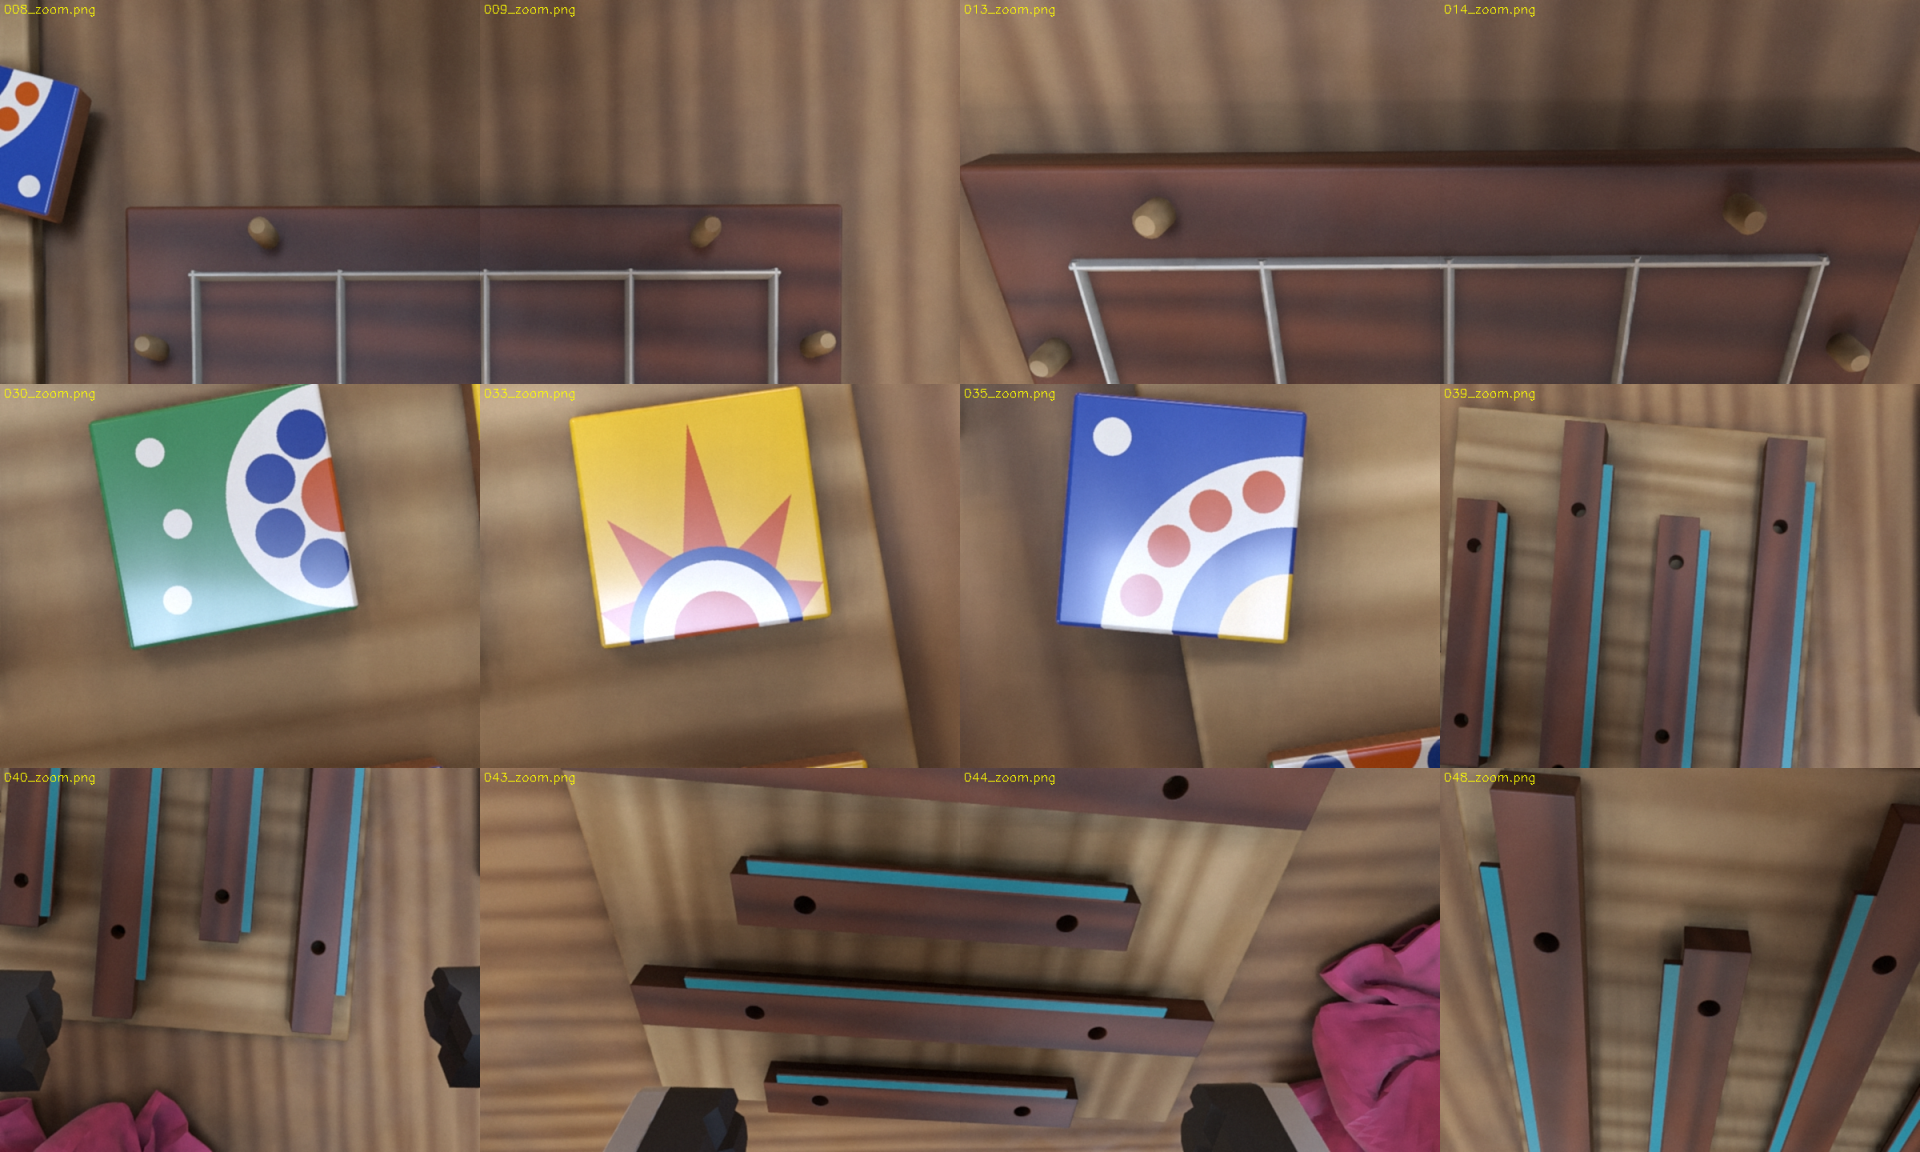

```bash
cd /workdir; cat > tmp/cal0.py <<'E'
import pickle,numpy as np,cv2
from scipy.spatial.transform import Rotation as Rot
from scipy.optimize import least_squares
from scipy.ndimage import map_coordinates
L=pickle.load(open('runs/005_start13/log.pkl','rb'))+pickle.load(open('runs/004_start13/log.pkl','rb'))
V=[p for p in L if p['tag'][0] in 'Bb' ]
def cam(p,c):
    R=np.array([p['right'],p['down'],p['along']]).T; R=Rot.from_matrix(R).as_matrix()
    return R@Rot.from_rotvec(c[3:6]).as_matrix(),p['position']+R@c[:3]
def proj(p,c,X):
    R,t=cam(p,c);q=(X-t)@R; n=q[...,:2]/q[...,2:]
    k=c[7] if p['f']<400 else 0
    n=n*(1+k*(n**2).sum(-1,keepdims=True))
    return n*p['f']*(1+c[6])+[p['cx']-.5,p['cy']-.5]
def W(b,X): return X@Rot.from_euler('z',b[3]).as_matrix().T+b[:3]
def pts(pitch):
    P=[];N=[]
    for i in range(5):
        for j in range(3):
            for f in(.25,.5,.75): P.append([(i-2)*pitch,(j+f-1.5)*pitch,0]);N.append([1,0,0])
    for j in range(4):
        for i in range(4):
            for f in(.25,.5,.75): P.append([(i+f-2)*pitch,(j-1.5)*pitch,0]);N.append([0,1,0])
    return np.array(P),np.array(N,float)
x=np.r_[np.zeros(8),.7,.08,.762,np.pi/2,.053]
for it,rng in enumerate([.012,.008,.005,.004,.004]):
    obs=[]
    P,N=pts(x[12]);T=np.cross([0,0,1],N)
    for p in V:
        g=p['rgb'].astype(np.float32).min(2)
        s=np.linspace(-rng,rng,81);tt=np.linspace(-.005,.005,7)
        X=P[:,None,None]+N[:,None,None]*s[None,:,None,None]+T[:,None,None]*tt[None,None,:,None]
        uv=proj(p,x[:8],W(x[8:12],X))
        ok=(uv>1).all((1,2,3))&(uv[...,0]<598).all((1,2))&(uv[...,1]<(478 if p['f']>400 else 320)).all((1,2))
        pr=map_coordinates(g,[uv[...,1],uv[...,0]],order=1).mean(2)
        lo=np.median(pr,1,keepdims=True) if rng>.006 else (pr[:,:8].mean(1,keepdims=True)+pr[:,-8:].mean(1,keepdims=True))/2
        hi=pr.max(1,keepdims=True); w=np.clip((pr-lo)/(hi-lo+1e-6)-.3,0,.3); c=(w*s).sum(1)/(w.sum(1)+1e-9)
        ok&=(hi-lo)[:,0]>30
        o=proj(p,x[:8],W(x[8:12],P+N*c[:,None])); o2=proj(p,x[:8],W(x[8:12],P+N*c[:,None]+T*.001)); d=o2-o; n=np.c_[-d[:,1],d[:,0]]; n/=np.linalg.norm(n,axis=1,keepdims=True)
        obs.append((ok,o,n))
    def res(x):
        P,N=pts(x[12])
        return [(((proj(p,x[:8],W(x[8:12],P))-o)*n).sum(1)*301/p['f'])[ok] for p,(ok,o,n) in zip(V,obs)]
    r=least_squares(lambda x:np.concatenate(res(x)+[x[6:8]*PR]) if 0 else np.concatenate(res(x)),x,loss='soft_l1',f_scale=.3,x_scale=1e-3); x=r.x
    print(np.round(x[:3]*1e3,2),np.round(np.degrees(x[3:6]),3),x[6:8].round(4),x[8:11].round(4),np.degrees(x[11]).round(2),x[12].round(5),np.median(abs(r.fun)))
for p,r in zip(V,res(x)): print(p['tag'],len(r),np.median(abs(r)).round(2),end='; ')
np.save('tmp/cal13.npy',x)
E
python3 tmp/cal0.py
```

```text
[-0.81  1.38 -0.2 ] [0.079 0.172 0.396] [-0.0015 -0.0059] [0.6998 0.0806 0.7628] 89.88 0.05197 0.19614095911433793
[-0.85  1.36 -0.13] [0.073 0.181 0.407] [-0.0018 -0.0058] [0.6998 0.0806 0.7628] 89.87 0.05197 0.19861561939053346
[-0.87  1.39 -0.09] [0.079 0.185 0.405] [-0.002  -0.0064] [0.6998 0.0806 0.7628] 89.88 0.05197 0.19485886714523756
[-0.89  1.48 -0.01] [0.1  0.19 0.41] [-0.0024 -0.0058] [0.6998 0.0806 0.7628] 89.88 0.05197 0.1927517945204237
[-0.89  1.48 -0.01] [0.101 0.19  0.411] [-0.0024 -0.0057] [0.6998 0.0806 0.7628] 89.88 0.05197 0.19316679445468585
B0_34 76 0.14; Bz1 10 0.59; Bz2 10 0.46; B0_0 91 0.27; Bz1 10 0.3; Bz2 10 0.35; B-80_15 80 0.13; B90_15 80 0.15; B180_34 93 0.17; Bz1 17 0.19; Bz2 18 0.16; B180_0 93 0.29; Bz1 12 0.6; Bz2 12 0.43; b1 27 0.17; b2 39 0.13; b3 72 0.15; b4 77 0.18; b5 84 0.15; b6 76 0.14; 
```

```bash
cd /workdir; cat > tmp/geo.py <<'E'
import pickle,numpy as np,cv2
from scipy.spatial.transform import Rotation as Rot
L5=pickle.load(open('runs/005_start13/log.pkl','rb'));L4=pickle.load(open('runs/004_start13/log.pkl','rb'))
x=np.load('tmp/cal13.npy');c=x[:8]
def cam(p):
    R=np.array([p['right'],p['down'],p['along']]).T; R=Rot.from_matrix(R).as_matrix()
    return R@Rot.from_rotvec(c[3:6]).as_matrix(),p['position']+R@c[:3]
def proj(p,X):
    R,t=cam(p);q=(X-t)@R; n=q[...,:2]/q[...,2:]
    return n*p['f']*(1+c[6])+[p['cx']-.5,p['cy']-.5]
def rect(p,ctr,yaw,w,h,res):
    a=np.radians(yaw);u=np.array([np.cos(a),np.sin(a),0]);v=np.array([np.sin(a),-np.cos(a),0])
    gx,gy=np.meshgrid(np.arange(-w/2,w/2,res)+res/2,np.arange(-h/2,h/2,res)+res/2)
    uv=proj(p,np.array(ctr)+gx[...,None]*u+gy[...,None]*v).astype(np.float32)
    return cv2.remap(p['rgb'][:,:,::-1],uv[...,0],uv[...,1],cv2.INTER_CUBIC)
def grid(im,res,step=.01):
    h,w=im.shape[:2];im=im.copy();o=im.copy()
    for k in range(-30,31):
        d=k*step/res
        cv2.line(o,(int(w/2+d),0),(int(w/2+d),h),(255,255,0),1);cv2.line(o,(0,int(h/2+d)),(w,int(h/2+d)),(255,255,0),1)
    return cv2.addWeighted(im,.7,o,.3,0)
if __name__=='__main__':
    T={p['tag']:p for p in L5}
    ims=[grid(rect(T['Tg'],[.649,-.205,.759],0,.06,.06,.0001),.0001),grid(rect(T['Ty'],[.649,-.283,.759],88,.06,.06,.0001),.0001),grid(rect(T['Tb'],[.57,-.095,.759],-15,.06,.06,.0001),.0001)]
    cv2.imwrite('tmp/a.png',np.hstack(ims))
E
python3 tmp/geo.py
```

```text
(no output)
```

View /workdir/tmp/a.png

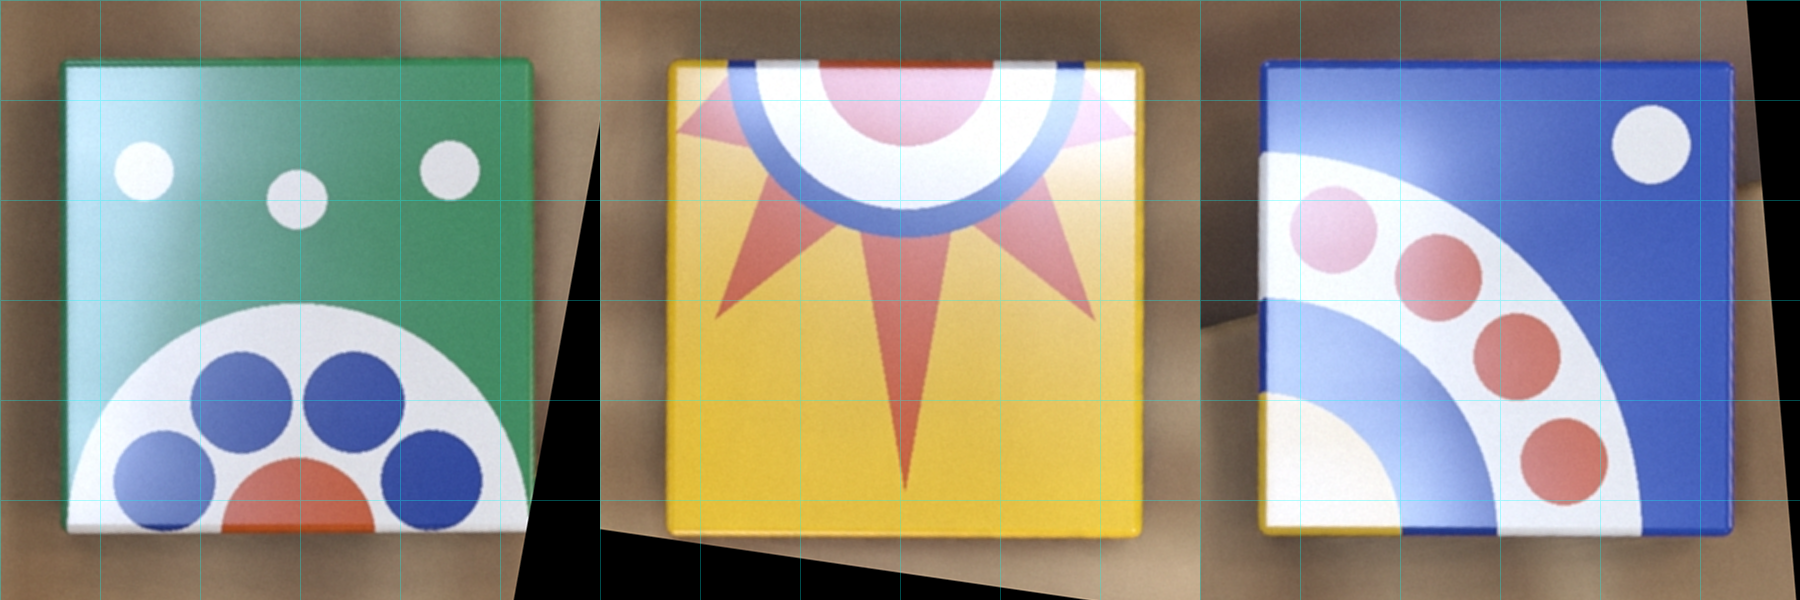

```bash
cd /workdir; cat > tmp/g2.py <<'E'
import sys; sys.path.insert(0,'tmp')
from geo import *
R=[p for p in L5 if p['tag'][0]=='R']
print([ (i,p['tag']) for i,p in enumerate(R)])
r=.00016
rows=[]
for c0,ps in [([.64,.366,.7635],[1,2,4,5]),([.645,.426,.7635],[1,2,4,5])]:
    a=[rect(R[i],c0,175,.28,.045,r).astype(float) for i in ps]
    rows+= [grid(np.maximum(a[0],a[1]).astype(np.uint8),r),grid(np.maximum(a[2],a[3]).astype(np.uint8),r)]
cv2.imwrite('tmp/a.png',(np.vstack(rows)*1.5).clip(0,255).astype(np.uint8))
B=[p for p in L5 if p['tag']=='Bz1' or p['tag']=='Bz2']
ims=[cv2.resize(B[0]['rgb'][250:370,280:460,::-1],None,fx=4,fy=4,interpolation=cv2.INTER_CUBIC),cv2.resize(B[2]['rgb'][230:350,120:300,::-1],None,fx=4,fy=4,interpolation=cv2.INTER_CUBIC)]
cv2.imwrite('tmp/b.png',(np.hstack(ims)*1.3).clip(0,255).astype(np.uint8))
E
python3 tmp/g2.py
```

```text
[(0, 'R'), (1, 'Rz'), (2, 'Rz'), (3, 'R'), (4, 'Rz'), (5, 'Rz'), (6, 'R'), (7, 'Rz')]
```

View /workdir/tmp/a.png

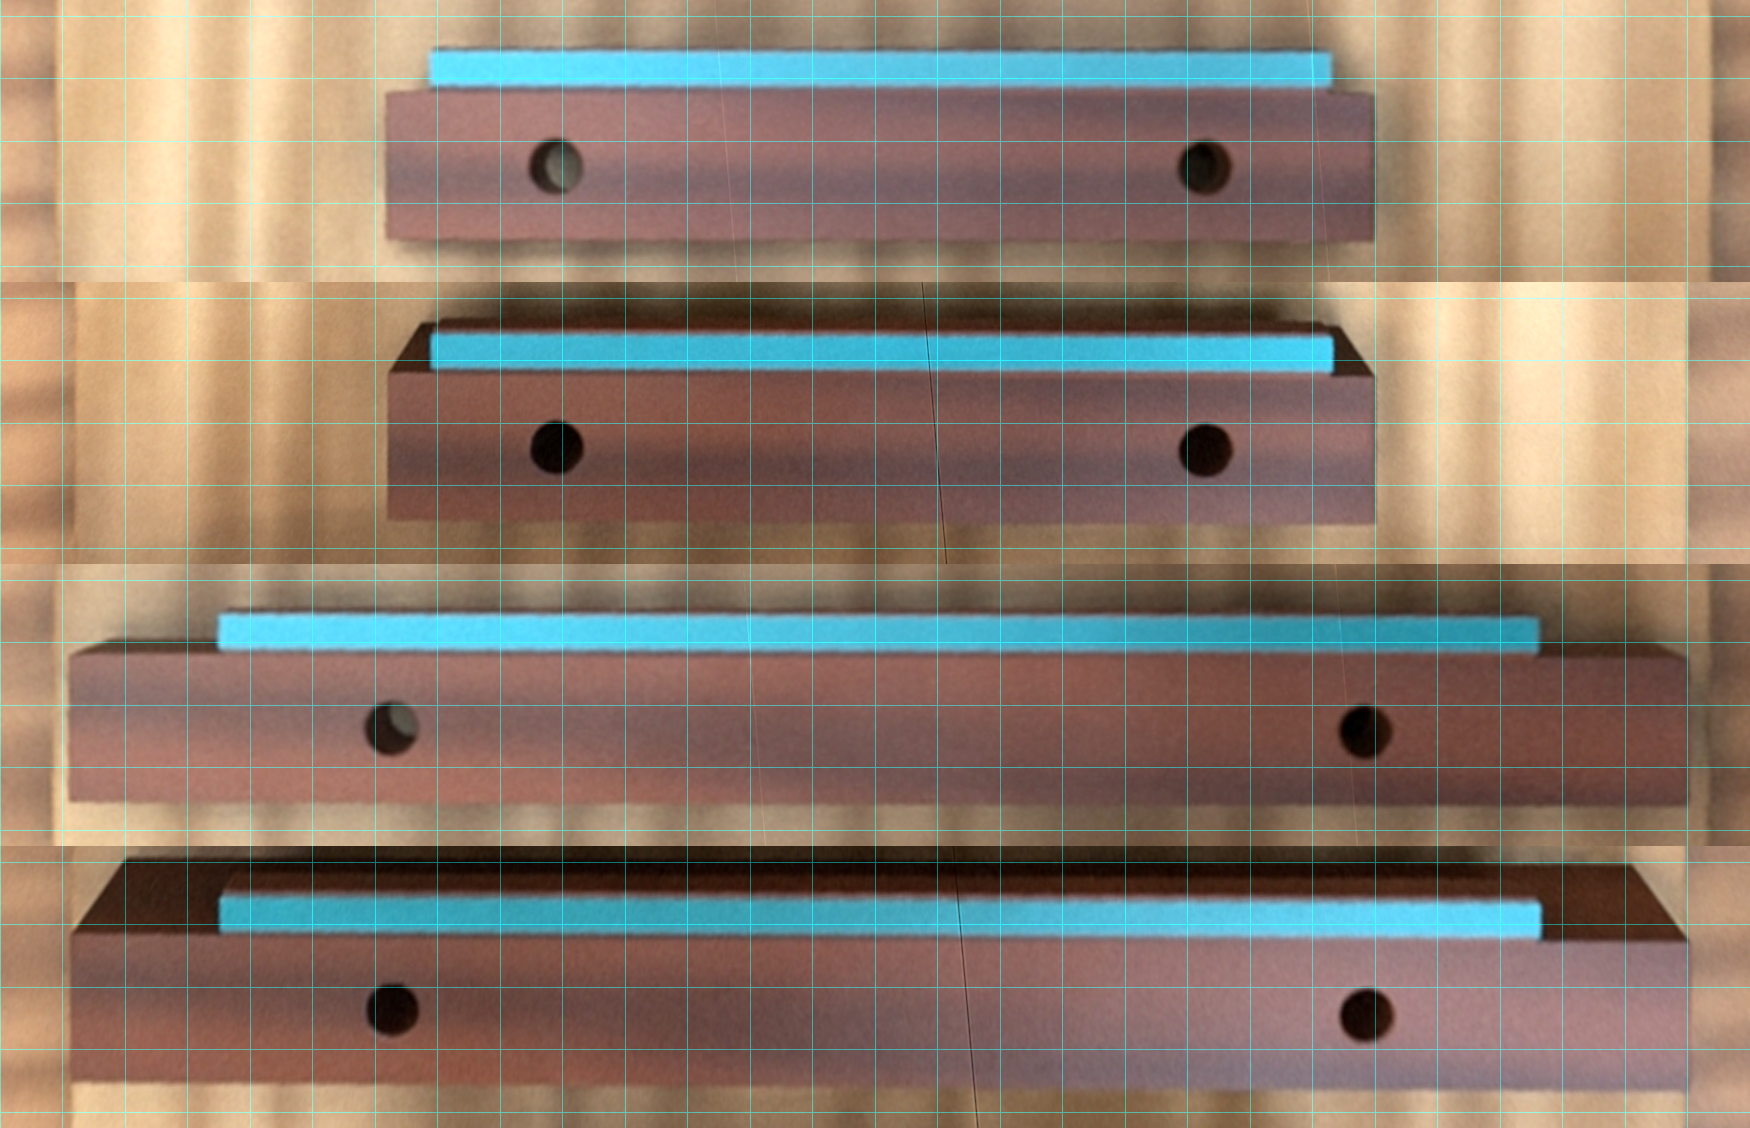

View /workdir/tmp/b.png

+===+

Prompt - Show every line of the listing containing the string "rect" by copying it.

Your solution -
def rect(p,ctr,yaw,w,h,res):
    ims=[grid(rect(T['Tg'],[.649,-.205,.759],0,.06,.06,.0001),.0001),grid(rect(T['Ty'],[.649,-.283,.759],88,.06,.06,.0001),.0001),grid(rect(T['Tb'],[.57,-.095,.759],-15,.06,.06,.0001),.0001)]
    a=[rect(R[i],c0,175,.28,.045,r).astype(float) for i in ps]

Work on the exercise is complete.